When the slant six came on the market in 1960, the starter used a direct-drive Bendix setup. This starter was replaced, in the United States, by the new Chrysler-built reduction gear starter. It is with this starter that the ring gear on the torque converter changed.
The reduction gear starter was used on all U.S.-built Chrysler products, except the 1962-1964 Dodge 880 and Chrysler Newports with the manual transmission. They hung on to the direct drive starter.
In Canada, the slant six engine used the Prestolite direct-drive starter up to 1966, while all V8-powered Chryco vehicles used the reduction-gear starter. So, if you have a Canadian-built 1962-1966 Chrysler product with the slant six, you will need to use the Prestolite starter.
And, if you get your transmission rebuilt, make sure the shop uses the 1961 slant six torque converter. A friend had the Torqueflite transmission on his Canadian-built 1964 Valiant V200 slant six (model VVX1-H-41) rebuilt, and the shop, being an American franchise outfit, used their American parts lists. So, he landed up with an American model 1964 torque converter. When he tried to start the car, it sounded as if the starter and ring gear were not mating. A couple of days later, he cracked the starter gear.
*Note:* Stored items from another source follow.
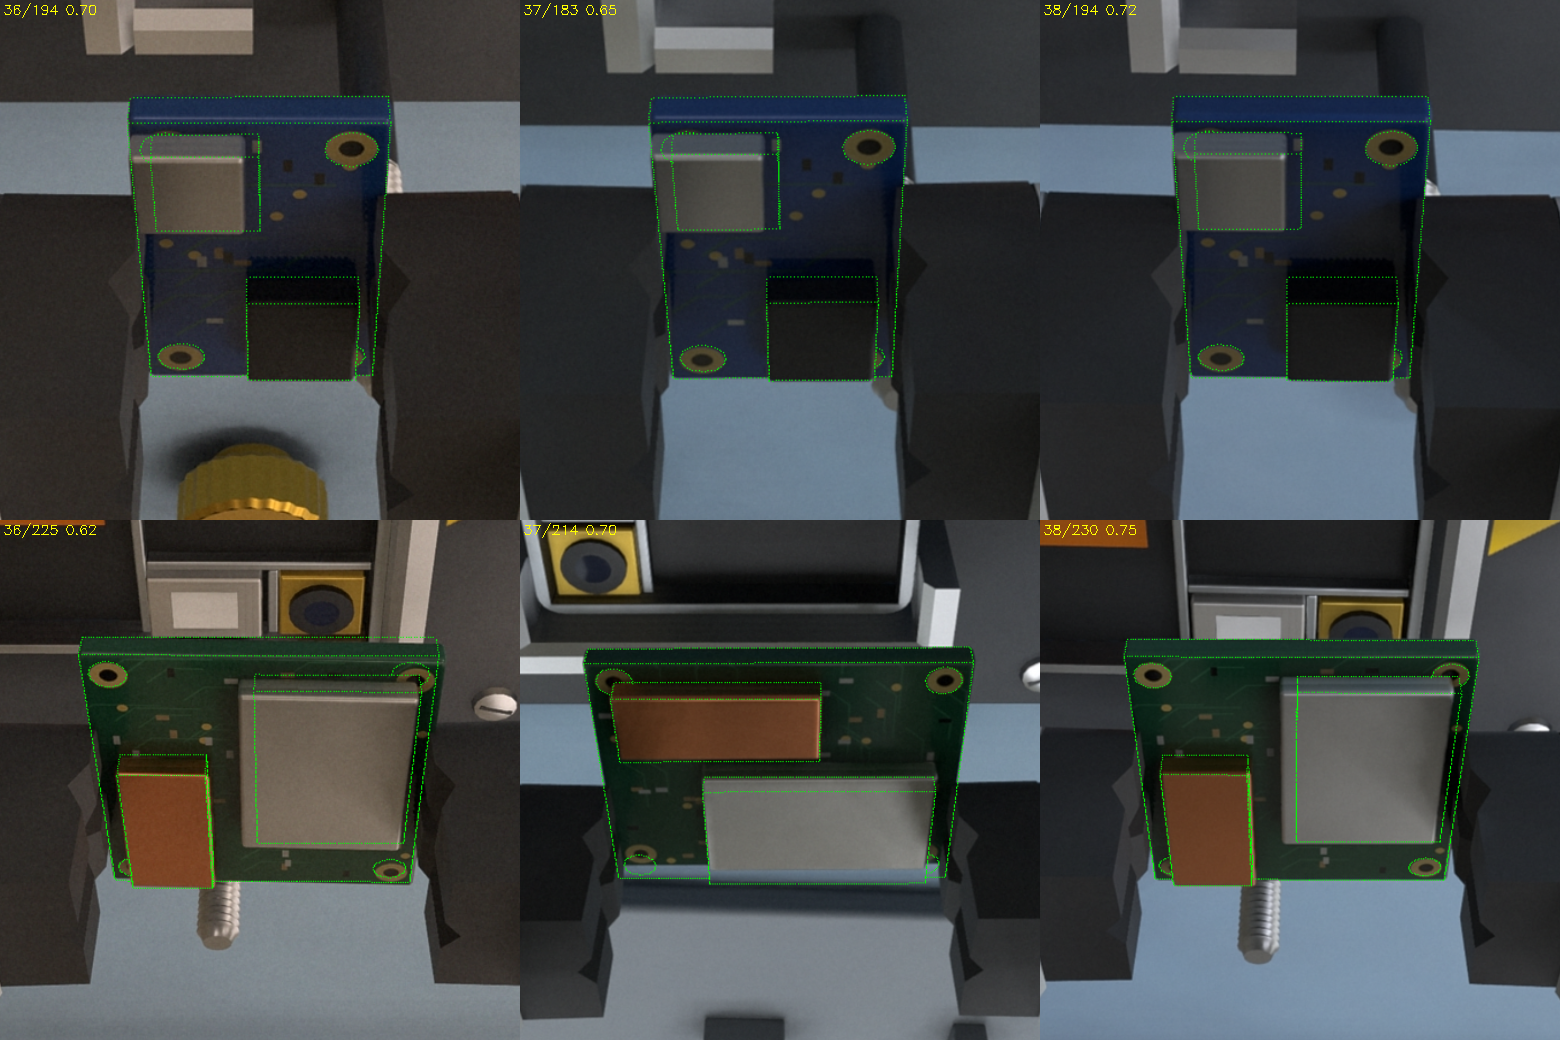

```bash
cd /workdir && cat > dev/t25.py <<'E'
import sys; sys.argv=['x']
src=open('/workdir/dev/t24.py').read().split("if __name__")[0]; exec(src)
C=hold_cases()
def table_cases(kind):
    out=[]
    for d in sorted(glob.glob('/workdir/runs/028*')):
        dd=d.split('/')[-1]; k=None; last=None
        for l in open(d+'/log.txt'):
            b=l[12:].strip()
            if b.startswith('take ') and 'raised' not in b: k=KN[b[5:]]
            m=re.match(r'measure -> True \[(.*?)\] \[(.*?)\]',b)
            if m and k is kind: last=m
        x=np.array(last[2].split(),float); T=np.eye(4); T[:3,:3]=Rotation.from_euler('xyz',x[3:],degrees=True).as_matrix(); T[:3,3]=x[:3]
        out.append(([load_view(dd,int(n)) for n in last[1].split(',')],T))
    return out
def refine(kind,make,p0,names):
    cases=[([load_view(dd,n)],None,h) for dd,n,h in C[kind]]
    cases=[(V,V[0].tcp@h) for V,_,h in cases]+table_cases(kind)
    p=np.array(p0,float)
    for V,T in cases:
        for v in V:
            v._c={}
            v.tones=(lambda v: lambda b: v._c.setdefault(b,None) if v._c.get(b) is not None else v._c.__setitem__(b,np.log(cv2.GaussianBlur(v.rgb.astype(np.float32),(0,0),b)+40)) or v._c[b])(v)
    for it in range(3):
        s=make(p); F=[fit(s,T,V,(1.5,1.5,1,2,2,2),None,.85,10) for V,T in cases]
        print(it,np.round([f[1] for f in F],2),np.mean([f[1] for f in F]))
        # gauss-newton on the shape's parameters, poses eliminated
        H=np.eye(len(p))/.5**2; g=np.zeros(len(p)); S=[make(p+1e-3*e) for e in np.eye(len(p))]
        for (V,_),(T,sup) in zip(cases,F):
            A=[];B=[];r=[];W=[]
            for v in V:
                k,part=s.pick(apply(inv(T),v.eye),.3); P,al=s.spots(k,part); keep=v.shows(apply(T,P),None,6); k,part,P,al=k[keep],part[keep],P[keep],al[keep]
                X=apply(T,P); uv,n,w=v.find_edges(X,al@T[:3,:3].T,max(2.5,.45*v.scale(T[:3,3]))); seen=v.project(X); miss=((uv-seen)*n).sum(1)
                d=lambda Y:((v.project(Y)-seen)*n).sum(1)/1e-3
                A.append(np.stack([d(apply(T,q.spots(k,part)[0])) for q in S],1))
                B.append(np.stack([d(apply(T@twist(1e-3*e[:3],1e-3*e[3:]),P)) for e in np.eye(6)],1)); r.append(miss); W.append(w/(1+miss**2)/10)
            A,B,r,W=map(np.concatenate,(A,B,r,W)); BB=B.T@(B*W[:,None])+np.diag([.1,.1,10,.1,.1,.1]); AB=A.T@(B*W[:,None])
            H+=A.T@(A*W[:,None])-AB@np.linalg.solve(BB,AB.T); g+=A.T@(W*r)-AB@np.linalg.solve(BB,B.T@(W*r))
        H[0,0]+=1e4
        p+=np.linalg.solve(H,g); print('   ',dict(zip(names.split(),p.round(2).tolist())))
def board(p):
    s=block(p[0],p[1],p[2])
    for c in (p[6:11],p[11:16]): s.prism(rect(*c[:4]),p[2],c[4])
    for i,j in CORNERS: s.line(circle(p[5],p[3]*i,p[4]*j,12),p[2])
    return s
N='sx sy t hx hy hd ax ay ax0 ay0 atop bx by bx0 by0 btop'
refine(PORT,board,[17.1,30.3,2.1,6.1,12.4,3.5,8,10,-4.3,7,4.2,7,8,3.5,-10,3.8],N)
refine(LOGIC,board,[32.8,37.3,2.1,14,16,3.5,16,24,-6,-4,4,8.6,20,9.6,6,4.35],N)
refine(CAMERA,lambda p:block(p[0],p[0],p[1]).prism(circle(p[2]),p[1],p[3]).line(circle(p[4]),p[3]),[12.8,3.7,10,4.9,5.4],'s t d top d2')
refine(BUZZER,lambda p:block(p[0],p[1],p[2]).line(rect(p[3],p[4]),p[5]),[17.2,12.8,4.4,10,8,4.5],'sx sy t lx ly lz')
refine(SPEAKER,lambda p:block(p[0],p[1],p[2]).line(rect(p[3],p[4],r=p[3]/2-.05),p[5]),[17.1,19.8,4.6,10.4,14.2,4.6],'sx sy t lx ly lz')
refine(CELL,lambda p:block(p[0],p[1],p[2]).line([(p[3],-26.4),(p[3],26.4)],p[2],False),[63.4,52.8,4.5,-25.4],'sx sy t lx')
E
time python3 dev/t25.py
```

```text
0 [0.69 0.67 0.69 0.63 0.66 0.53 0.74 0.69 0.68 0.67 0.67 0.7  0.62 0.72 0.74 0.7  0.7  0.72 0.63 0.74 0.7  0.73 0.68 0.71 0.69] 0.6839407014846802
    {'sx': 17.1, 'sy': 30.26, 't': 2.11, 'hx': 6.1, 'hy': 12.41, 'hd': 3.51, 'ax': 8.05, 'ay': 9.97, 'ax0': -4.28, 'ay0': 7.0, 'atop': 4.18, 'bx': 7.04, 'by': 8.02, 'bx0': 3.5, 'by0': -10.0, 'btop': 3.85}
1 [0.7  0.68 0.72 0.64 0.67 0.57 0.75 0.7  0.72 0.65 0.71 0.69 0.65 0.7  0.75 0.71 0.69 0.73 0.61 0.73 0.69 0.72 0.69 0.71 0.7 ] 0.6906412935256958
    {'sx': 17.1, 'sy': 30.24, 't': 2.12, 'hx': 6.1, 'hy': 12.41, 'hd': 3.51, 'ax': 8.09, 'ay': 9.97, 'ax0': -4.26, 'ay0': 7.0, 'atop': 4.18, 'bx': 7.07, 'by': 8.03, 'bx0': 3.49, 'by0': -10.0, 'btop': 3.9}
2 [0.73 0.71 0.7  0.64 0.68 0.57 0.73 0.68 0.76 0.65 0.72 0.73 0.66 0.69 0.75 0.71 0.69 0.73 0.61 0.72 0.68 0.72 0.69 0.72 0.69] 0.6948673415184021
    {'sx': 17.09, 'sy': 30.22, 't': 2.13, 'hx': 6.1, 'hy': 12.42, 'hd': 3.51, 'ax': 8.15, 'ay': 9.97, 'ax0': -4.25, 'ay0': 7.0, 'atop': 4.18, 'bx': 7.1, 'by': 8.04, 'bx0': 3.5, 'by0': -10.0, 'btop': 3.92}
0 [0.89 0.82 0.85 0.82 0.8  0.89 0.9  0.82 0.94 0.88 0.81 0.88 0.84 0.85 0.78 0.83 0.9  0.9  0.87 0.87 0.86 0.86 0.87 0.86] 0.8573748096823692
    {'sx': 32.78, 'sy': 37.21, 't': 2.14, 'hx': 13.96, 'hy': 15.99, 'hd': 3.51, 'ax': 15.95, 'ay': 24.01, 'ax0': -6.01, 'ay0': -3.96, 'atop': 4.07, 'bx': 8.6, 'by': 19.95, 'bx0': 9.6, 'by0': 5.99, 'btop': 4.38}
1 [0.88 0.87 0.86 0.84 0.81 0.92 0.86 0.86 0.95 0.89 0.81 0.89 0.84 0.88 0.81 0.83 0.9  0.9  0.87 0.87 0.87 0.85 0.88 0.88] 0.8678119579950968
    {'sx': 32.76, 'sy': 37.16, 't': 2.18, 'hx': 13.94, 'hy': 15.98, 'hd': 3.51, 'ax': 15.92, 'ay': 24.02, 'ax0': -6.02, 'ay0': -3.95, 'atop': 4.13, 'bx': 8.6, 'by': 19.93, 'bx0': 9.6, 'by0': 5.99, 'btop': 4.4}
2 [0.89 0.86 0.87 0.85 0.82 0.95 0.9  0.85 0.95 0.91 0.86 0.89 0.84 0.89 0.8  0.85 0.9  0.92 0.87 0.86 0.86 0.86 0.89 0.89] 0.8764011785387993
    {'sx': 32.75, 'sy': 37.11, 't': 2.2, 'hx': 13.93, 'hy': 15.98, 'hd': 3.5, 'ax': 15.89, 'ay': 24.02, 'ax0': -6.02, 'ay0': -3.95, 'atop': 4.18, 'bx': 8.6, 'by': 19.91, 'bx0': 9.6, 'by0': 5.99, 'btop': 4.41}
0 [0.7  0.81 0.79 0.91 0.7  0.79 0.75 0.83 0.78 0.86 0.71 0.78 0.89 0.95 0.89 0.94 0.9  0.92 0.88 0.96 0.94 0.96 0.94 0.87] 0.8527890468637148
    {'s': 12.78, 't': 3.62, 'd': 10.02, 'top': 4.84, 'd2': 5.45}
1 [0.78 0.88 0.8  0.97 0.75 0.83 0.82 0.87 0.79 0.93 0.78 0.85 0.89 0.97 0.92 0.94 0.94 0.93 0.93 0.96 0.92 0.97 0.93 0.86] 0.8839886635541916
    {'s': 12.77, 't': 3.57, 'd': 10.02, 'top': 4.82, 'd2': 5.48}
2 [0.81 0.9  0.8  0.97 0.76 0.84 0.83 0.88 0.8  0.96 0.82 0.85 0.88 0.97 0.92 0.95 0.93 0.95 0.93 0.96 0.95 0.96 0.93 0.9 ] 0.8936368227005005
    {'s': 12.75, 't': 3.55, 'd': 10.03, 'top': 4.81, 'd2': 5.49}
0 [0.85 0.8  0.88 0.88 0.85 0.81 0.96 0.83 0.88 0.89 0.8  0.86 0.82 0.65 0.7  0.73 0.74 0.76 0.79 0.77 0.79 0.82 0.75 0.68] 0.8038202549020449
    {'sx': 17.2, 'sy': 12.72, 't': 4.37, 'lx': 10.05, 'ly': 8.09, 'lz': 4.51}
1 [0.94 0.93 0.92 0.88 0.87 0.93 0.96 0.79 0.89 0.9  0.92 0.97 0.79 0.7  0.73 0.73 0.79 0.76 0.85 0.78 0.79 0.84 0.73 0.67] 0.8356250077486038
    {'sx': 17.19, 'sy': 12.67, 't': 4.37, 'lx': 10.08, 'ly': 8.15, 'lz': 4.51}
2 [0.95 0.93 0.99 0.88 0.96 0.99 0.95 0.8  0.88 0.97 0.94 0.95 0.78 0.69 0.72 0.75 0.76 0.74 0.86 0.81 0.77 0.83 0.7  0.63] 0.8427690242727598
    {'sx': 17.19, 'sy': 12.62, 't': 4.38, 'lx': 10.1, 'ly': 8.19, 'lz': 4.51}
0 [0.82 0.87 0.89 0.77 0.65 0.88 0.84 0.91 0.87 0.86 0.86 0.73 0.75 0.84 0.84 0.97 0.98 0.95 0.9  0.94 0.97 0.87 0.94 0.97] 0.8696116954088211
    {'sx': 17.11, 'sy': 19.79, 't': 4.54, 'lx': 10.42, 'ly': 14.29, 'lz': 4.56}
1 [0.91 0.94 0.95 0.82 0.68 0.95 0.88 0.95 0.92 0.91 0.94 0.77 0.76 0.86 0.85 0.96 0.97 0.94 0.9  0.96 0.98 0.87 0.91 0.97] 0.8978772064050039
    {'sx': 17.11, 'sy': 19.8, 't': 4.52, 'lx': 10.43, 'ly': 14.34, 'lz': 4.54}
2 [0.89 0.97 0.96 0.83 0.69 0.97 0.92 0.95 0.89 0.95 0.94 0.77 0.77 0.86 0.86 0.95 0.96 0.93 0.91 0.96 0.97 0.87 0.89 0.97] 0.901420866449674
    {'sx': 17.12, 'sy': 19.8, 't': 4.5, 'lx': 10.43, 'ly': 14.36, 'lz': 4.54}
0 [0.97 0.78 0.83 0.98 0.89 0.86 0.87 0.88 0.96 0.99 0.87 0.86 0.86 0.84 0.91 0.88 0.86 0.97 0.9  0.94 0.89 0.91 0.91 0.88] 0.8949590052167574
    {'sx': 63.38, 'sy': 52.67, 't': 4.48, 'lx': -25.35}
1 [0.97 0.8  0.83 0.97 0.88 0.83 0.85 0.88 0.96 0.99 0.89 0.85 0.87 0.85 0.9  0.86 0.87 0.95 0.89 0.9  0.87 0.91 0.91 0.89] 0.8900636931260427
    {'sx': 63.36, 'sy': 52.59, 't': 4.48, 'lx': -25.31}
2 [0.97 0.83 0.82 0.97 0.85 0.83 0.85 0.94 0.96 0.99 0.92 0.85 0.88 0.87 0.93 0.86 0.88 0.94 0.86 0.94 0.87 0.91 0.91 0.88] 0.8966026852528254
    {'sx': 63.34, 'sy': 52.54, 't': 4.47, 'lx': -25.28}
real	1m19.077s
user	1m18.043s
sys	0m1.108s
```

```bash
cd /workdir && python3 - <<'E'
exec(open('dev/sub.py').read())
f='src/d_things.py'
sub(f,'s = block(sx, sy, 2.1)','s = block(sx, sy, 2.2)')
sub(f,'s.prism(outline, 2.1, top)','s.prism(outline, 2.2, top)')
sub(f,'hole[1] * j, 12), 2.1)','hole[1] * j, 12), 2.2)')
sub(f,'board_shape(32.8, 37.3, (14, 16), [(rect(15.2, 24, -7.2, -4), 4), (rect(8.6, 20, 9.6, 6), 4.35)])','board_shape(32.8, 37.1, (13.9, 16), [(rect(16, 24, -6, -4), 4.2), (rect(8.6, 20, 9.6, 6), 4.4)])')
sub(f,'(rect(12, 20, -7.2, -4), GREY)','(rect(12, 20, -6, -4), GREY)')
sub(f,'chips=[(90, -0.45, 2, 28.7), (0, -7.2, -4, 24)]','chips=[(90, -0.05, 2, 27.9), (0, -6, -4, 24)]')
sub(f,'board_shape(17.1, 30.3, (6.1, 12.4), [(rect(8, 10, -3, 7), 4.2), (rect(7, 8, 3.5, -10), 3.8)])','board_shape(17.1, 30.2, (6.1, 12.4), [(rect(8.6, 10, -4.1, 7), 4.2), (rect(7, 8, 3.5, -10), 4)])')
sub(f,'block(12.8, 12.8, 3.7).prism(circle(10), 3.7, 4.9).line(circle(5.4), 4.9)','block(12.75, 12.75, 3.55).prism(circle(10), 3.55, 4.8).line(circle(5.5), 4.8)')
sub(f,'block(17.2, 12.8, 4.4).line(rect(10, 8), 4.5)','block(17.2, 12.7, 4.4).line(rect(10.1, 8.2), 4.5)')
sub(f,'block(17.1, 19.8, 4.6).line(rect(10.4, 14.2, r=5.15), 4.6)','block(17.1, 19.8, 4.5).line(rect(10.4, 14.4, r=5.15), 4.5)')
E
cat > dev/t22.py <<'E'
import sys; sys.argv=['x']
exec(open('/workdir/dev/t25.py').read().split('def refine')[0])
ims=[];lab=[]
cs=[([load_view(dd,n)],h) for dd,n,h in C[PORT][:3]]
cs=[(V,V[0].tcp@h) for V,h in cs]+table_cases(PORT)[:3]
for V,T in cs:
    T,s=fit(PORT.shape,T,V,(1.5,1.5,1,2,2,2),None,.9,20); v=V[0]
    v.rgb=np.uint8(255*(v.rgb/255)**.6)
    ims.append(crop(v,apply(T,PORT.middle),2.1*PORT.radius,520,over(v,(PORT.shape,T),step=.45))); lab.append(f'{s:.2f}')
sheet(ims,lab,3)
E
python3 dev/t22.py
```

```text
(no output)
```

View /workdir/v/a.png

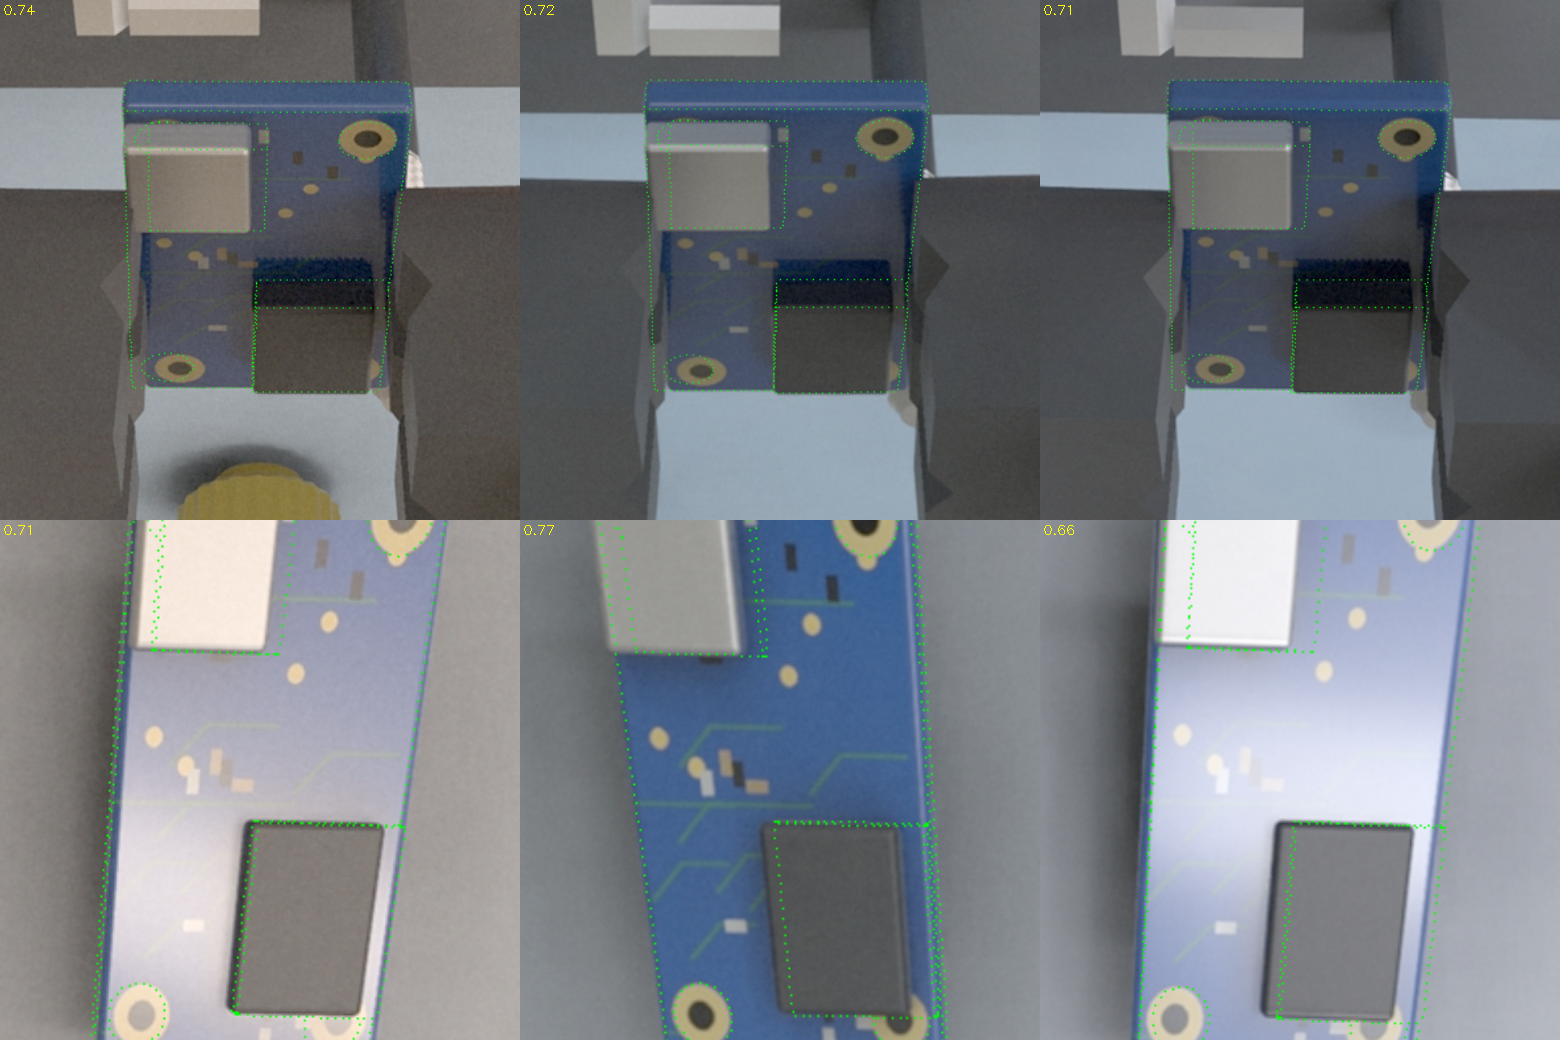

The starter was taken into a local electrical shop and the starter was rebuilt. Again, the starter and ring gear did not seem to mesh. At this point he told me his problems and I checked Chrysler of Canada's parts catalogues for the 1960-1964 Valiants. Sure enough, the starters and torque converters on the Canadian Valiants did not change in 1962, as they did in the U.S. We went to a local yard and acquired the starter, solenoid and associated wiring from a 1972 Dart and installed it in his Valiant. The car fired up the first time the key was turned. I bought his direct-drive starter and used it in my Canadian-built 1962 Valiant, which was in need of a new starter.
Also, the starters from the 273/318 V8's can be used in the slant six, for those vehicles with the reduction gear starter. They will not work in the pre-1962 Chrysler products, or in the 1962-1966 Canadian-built slant six models. Beware, too, that the 1966 Barracuda, Belvedere and Coronet were not built in Canada, so they will have the reduction gear starter.
The reduction gear starter was smaller and lighter than the direct-drive starter. Plus, the solenoid is separate from the starter. As Autolite was the source of the direct drive starter prior to the Ford takeover, it is very similar to the Ford starter. Solenoids for Autolite/Prestolite starters are becoming hard to find, and apparently the more common Ford solenoid will work on the Chrysler starters.
Hope this helps answer a few questions and solve a few problems.
I use small Nippondenso starter that came out in the early 1990s or late 1980s; these spin the motor much faster than the old reduction gear type. Great for instant starts!!! I have been able to get a few "bad" ones from friends that have got remans for theirs. I just pay the core charge or give them an old style core to take back for the core.
All that ever goes in the Nippondenso units is the contacts inside. They cost less than $10 to buy at a starter repair shop (they are even used in front wheel drive and some Toyotas). Simple to change and you have what mopar sells a "light weight high torque starter$$$$$" for almost nothing. I love theses things! The only drawback is you loose the nnnnnn- no- way nnnnn no way or dowannnnna- go-dowannnna- go sound from the reduction gear style. I have one on almost everything I own.